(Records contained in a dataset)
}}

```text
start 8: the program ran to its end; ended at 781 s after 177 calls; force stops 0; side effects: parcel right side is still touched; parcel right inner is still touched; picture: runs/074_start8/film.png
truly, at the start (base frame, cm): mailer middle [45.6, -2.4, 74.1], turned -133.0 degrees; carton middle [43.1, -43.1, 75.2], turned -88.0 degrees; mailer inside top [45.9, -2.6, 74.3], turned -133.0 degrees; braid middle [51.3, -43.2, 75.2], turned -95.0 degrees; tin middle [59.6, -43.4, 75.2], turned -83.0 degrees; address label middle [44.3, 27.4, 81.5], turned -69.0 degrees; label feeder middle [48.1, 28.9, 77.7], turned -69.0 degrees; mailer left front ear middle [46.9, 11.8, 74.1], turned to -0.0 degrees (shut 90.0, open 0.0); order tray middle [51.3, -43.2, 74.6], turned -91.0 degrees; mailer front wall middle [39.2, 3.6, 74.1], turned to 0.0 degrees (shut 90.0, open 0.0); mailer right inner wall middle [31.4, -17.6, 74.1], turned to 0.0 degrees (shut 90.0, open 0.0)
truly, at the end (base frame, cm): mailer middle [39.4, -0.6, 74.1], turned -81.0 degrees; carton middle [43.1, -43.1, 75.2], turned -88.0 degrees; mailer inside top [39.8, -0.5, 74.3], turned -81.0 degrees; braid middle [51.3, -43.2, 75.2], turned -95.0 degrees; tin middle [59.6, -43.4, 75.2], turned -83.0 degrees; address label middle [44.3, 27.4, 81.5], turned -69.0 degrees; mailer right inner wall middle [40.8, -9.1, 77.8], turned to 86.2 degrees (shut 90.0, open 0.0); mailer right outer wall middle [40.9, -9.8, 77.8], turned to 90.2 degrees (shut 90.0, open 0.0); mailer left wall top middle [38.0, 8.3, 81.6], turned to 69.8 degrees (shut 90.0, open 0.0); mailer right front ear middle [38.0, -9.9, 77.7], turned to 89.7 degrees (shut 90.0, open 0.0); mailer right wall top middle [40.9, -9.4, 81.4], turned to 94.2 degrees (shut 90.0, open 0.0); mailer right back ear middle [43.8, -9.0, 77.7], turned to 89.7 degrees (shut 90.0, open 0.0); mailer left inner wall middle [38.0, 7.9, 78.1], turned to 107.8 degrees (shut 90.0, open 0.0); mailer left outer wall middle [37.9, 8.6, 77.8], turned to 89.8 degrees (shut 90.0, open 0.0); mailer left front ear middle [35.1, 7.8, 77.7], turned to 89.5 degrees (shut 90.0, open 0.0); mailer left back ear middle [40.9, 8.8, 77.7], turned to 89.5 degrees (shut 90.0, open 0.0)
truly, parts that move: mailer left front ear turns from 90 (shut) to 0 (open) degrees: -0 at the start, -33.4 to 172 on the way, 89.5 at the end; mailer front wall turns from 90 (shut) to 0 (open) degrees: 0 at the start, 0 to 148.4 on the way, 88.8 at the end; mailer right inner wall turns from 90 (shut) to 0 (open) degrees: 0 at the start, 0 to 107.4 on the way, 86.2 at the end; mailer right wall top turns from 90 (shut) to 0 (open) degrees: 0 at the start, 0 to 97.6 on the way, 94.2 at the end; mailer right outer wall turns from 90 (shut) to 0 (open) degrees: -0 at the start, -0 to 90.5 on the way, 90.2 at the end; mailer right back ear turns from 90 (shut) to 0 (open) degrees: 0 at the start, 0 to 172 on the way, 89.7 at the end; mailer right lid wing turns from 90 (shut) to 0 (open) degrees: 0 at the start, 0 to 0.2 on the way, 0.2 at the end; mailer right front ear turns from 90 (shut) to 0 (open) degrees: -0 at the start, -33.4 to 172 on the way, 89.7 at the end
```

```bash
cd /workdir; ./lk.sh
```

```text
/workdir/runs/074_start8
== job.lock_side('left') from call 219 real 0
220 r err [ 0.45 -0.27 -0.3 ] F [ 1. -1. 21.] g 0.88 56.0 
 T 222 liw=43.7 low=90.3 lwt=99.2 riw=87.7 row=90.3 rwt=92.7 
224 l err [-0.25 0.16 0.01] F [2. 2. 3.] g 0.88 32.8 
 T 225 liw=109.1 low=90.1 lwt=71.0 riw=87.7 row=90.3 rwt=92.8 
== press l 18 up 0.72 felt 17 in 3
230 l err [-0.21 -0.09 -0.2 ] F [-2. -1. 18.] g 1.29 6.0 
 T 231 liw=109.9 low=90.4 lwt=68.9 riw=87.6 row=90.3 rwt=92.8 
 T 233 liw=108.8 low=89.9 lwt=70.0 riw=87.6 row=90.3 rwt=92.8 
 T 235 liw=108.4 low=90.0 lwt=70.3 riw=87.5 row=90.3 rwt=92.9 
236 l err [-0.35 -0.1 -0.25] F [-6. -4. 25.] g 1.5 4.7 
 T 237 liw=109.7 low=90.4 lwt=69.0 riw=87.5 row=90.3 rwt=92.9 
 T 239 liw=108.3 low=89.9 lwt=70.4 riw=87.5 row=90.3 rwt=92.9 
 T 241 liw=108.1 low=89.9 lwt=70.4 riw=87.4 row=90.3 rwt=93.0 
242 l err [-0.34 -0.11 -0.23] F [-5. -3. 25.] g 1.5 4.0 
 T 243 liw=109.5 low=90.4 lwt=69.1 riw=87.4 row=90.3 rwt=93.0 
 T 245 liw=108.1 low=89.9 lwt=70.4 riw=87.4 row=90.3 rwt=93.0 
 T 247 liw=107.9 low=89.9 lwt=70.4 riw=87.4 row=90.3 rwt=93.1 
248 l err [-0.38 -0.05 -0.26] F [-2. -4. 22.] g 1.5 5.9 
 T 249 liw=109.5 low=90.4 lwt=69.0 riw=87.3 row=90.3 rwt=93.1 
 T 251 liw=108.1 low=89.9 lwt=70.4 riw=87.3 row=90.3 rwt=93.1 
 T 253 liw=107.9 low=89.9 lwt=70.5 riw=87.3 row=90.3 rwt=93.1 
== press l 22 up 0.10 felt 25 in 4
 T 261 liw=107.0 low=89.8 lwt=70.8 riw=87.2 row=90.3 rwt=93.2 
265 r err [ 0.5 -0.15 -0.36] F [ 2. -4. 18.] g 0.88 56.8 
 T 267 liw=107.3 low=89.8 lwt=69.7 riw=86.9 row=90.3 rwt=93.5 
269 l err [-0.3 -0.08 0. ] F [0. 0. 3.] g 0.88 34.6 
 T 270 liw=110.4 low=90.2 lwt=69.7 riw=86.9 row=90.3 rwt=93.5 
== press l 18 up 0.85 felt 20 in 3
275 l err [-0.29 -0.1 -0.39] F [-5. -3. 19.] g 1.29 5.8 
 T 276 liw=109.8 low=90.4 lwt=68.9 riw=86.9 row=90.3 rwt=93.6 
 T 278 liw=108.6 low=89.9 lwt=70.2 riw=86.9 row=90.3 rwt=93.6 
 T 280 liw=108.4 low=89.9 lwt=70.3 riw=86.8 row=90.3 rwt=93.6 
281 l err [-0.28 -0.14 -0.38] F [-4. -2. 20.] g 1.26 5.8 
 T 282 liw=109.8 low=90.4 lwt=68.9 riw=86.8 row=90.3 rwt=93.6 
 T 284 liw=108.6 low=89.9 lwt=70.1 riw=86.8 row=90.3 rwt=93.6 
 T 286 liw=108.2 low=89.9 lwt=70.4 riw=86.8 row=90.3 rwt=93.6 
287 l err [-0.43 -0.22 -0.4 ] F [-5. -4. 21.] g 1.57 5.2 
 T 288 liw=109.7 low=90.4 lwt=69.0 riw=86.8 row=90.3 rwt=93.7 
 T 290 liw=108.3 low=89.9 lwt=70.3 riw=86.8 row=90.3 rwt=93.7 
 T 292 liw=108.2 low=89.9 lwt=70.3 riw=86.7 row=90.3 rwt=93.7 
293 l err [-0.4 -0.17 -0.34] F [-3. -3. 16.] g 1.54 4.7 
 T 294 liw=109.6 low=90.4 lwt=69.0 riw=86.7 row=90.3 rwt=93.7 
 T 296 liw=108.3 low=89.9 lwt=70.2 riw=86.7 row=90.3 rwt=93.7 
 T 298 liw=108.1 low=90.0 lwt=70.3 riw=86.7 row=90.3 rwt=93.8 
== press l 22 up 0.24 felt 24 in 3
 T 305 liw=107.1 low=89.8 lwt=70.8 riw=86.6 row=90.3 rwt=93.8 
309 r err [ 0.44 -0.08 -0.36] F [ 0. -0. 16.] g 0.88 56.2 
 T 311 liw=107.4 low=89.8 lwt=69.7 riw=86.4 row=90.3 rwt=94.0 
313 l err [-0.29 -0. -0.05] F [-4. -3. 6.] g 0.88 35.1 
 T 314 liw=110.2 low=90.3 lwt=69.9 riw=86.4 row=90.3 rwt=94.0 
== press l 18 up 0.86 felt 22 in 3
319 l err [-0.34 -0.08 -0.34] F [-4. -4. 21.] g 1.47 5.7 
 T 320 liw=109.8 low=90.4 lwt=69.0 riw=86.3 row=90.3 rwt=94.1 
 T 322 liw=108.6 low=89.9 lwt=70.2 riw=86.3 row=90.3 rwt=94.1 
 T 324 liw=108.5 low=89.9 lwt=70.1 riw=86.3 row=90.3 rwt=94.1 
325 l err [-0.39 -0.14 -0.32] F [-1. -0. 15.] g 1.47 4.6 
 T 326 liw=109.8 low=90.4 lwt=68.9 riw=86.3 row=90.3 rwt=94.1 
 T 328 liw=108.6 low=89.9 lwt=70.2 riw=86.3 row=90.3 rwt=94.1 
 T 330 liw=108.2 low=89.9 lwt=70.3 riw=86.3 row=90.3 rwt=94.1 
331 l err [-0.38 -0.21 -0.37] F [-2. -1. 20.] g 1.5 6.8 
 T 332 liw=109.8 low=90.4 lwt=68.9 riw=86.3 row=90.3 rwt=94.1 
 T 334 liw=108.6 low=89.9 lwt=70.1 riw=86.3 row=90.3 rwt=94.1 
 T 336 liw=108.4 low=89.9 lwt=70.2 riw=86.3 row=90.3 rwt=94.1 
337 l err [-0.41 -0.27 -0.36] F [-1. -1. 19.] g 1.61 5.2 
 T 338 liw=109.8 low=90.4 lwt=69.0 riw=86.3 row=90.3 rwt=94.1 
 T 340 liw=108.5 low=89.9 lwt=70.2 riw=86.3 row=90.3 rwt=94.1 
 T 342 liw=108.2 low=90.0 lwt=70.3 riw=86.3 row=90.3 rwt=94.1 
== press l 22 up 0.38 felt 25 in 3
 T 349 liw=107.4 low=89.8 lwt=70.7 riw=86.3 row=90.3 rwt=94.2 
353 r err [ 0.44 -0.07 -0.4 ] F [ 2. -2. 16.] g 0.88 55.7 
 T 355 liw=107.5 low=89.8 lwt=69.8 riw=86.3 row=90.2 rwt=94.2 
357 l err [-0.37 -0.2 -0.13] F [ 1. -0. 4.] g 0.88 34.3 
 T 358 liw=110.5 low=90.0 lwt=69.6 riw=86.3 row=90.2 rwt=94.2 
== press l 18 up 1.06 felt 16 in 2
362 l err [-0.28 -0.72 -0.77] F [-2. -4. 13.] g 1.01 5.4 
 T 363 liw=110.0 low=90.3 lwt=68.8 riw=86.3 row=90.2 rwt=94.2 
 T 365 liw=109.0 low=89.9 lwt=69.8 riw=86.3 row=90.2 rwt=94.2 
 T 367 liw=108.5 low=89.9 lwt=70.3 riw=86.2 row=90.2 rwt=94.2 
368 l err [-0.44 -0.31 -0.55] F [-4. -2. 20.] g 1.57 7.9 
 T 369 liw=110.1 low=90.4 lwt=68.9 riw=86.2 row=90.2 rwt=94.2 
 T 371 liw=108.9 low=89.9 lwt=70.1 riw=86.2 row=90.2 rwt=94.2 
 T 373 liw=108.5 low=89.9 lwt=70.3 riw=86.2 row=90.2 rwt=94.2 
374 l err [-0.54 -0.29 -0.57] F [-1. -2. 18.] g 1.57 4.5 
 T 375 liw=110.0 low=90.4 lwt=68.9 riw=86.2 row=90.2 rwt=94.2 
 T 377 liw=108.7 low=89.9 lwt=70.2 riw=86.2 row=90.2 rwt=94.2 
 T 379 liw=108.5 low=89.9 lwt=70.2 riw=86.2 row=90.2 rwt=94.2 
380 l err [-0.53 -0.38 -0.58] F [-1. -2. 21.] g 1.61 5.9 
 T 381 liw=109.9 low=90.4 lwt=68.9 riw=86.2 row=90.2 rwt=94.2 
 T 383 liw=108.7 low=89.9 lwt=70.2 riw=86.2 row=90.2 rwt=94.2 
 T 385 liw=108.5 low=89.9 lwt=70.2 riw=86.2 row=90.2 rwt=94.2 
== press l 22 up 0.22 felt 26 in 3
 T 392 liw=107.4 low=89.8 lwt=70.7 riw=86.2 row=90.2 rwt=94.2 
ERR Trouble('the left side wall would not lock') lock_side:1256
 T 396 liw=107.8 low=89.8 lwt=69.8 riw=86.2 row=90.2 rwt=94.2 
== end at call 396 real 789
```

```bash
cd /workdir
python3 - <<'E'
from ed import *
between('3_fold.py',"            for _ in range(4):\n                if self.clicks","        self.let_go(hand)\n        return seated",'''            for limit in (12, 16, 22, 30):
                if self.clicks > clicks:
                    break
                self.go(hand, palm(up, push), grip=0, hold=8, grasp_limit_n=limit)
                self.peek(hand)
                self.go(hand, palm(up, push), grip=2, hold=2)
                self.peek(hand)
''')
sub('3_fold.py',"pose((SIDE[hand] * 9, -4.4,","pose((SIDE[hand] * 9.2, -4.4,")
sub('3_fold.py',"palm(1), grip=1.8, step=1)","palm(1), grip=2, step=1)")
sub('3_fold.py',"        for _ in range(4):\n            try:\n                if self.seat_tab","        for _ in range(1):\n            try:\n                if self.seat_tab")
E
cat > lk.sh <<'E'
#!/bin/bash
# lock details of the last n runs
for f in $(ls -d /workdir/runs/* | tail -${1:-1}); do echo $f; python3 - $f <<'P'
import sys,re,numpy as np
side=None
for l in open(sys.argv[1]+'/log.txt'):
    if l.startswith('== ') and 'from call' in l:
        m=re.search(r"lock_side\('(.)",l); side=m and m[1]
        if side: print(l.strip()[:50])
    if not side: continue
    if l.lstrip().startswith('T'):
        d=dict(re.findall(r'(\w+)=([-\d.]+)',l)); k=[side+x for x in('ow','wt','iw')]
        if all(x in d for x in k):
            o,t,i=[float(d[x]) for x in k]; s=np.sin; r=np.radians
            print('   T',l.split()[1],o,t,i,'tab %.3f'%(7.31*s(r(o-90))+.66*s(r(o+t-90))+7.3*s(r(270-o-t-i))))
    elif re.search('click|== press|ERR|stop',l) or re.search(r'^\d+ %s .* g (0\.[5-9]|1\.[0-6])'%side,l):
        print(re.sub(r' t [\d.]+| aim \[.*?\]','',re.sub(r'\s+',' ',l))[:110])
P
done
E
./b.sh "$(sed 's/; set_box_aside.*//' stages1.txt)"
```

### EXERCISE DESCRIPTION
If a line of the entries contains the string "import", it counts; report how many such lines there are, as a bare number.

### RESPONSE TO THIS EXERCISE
2